O robô Castor teve ótimos resultados nos primeiros estudos em terapias de crianças com Transtorno do Espectro Autismo.

Meet CASTOR: a robot that assists in the therapy of children with Autism Spectrum Disorder.

A robot developed in Colombia in partnership with Ufes and other international universities will help in the rehabilitation of children with Autistic Spectrum Disorder (ASD). The Castor Robot, as the project became known, has already been tested in 2 countries and had positive results. Castor is another one of the projects of the Ufes Telecommunications Laboratory (LabTel) in the area of social robotics.

Professor at the Graduate Program in Electrical Engineering (PPGEE) and researcher at LabTel, Camilo Diaz, leads the team that is working on the robot here at Ufes. He explains that the use of technologies for rehabilitation is not something new.

“There are several robots being used in therapies, but here we are looking to create a device that is flexible and resistant, for that we built the robot with a 3D printer, which makes it cheaper and simpler to replace any parts that may break”, said Díaz .

The professor also explained that Castor is made with Compliant Soft Robotics technology, a technology that seeks devices that are more elastic and not so rigid, allowing Castor to simulate greater elasticity and human mobility.

For Maria Fernanda, master’s student at PPGEE and researcher at Castor, the project can be very useful in therapies with children with ASD. “The ability of the Castor Robot can influence the social skills of children with ASD. The addition of the robot to traditional therapies was also studied, where an improvement in the specialty of occupational therapy and Castor’s adaptability to the needs of non-verbal and hearing-sensitive children was found,” she explained.

The student highlighted the impact on the motivation of children who participated in therapies with the help of Castor. “We engaged in long-term therapies, where surprising scenes took place, such as the first words of one of the participants”, explained Fernanda.


The Castor robot has an integrated mini computer that allows it to control various commands, such as moving its arms and neck. In addition, Castor’s eyes are simulated by an LCD display, which allows you to reproduce various facial expressions.

“For children with autism this is very important, because the robot will simplify facial expressions, something they have a hard time understanding,” said Díaz.

The professor explained that the robot works through a complex system, but that in the end it delivers conditions that can help a lot in therapies.

“The commands are sent through an interface with Wifi, they can be complex and the functions are divided into the movement of the arms, neck, facial expressions, speaker and eyes”, said Díaz. The robot also has motors in its arms, which help with social interaction, enabling it to hug children.

At LabTel, the researchers’ focus is instrumenting Castor with new sensors. Although the robot already exists in other countries, the device used in the Laboratory will be the first in the world to instrument specific sensors to monitor interactions with children during therapy.

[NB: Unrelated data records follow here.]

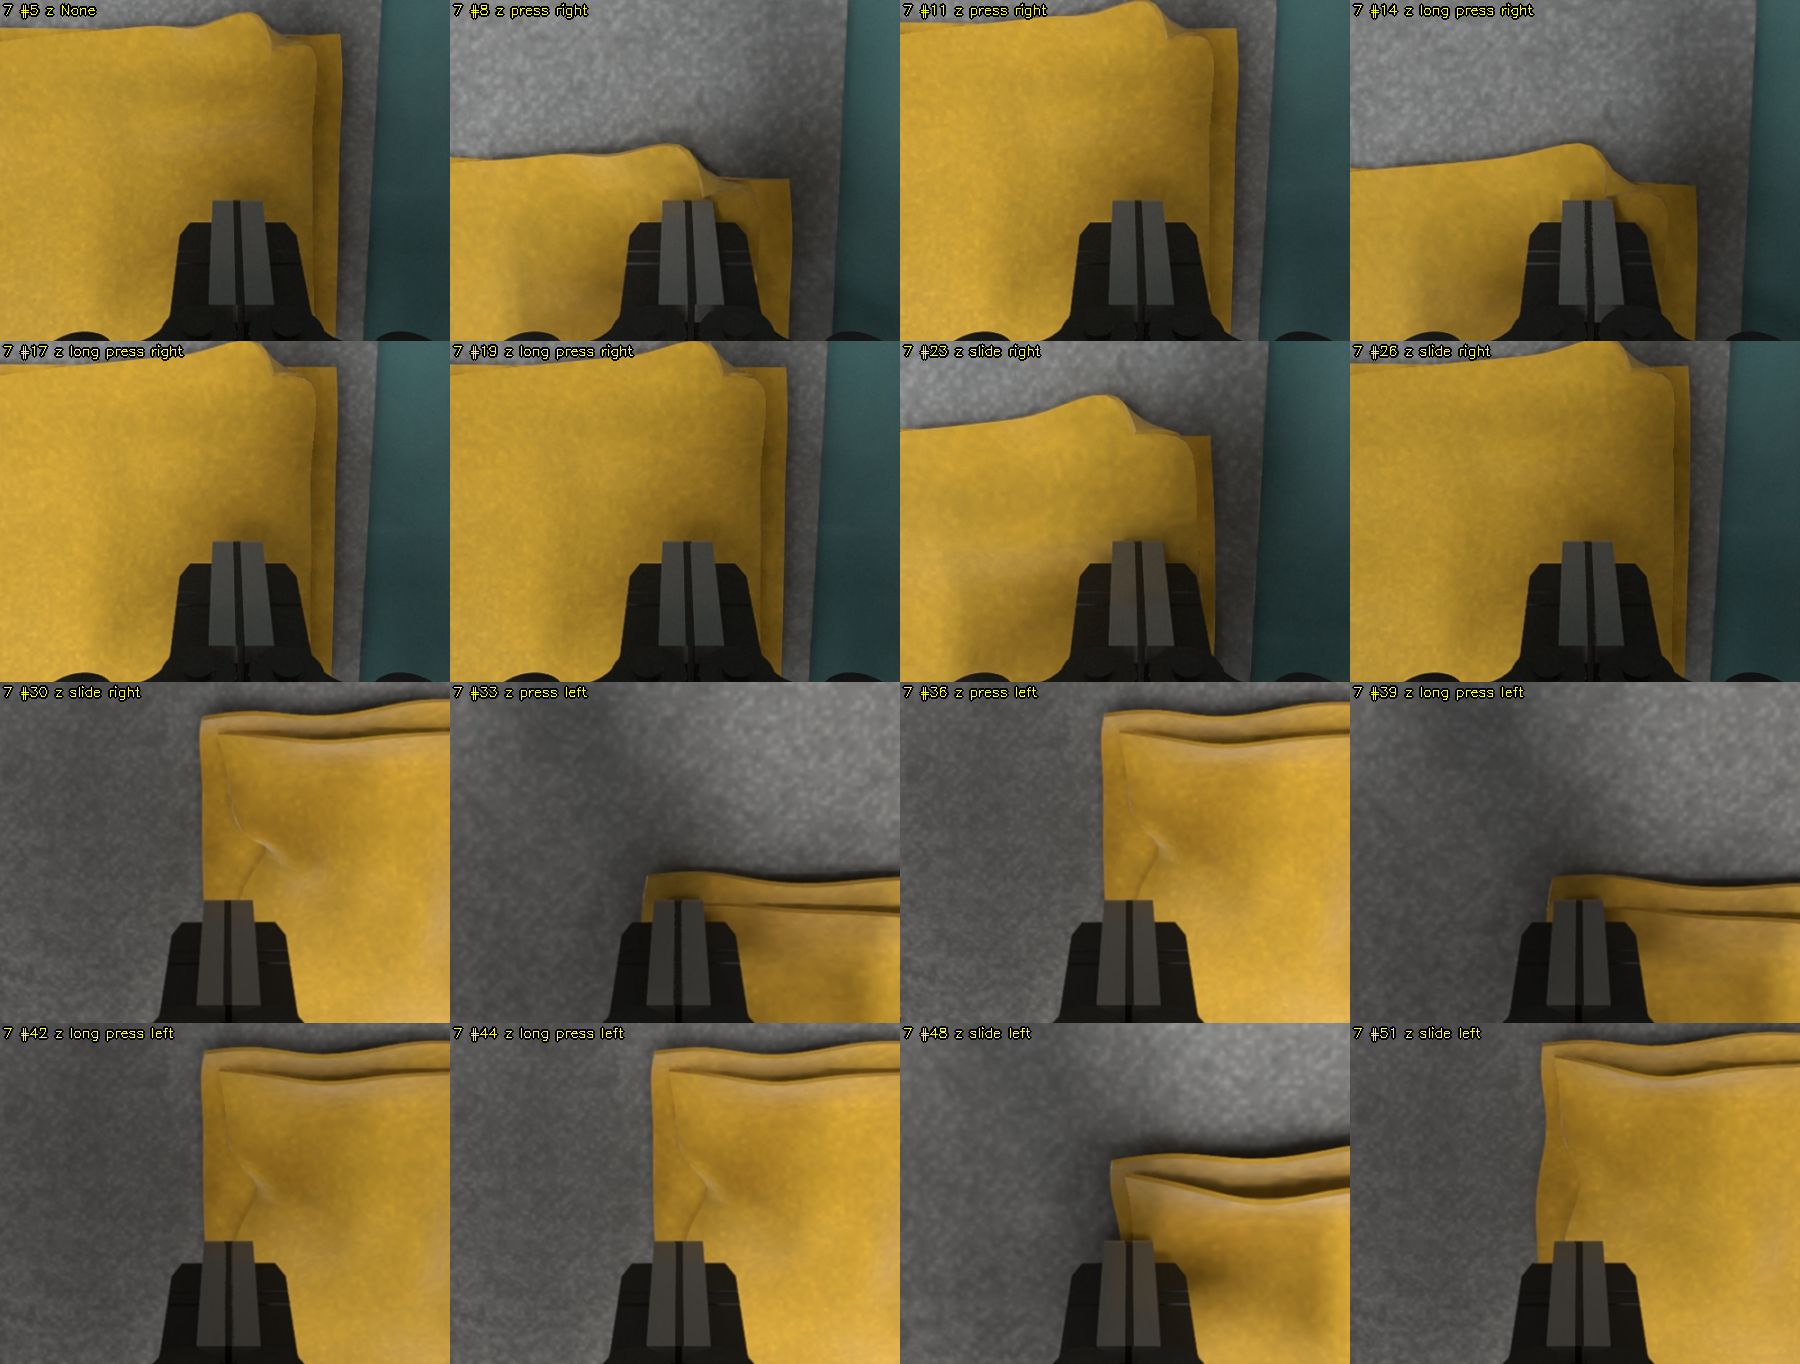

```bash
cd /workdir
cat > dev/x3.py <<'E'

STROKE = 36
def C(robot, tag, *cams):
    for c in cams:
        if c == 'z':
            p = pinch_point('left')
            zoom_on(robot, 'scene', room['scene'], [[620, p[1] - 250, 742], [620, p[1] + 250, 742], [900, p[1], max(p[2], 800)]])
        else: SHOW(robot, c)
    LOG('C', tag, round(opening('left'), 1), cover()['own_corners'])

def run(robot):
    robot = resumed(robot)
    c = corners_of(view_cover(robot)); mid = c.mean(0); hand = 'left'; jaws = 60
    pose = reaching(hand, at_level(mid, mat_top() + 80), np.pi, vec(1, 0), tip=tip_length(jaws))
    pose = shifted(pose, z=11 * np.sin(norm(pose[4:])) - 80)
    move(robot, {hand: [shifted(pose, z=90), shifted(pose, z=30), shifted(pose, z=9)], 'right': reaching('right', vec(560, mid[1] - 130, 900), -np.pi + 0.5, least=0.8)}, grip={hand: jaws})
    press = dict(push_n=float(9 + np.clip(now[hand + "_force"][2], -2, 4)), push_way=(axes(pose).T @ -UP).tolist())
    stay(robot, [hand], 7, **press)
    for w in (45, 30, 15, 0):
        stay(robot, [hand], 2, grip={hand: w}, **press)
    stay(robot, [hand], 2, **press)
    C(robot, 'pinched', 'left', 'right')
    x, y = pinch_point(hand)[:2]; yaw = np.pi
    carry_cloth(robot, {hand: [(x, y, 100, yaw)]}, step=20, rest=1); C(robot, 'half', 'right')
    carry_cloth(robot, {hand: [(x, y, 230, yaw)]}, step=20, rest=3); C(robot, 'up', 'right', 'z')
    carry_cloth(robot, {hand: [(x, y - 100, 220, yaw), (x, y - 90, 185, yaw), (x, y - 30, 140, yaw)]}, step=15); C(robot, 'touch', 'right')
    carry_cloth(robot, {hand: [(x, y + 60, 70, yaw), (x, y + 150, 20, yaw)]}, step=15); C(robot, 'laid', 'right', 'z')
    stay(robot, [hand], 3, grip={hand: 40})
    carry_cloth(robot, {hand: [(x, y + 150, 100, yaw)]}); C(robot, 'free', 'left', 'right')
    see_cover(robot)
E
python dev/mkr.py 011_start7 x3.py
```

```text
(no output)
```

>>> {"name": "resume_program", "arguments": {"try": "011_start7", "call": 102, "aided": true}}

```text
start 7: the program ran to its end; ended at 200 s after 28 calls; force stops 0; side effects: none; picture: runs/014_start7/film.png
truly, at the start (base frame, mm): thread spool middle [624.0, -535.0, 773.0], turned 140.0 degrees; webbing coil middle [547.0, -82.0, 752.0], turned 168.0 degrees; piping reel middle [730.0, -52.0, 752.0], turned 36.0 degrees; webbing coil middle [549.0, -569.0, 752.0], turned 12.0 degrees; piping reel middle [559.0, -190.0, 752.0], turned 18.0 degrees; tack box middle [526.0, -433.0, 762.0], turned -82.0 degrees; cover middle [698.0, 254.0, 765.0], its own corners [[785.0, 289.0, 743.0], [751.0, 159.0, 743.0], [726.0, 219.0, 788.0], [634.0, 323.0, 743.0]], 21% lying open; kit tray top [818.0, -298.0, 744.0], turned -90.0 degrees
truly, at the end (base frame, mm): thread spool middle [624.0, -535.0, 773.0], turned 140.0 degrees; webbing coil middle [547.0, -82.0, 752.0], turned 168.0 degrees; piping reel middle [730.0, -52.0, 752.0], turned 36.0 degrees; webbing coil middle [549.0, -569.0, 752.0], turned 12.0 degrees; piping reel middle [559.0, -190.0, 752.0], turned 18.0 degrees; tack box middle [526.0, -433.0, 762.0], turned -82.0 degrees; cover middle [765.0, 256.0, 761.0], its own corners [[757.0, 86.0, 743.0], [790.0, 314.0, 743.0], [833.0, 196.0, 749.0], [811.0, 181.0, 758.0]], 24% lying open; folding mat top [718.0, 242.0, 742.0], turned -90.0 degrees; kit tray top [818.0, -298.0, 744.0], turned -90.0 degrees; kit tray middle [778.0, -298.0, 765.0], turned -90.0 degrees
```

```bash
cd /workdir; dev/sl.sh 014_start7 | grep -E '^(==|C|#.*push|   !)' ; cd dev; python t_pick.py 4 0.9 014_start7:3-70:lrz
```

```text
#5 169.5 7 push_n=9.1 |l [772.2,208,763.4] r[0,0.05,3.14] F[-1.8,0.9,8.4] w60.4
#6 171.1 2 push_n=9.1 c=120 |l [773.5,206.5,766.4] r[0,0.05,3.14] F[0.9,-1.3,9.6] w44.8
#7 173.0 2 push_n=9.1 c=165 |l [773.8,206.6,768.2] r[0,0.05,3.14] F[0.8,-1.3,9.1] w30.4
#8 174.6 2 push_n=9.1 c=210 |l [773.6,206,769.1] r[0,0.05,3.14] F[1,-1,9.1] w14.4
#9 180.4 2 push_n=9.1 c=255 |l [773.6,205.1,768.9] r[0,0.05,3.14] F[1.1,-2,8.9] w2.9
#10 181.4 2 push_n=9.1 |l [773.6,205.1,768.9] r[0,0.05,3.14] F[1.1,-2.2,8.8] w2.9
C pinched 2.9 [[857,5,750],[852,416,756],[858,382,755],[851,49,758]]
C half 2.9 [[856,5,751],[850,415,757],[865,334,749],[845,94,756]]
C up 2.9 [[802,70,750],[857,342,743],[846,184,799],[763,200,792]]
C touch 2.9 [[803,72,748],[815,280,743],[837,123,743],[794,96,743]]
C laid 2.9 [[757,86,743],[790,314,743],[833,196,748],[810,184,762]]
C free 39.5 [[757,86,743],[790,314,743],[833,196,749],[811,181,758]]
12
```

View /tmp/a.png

“With this, it will be possible to understand how the children are interacting with the robot, whether they are touching it, hugging it or even squeezing it,” said Díaz. The professor added that these sensors open up new study possibilities and allow for a smoother device, as it is soft robotics.

“We are working on validating low-cost fiber optic pressure sensors in Castor. This will allow us to improve how it works and create a smoother structure for it,” said Gaitán.

Low cost

With 3D printing and some engines, the robot has a very affordable price, close to R$ 7500 reais. The price, at first scares, but when compared to competitors already sold on the market, it is not all that. The Now robot, also used in TEA therapies, costs up to BRL 65,000. In addition, the Castor robot has Open Source code, that is, it can be distributed free of charge, only with production costs.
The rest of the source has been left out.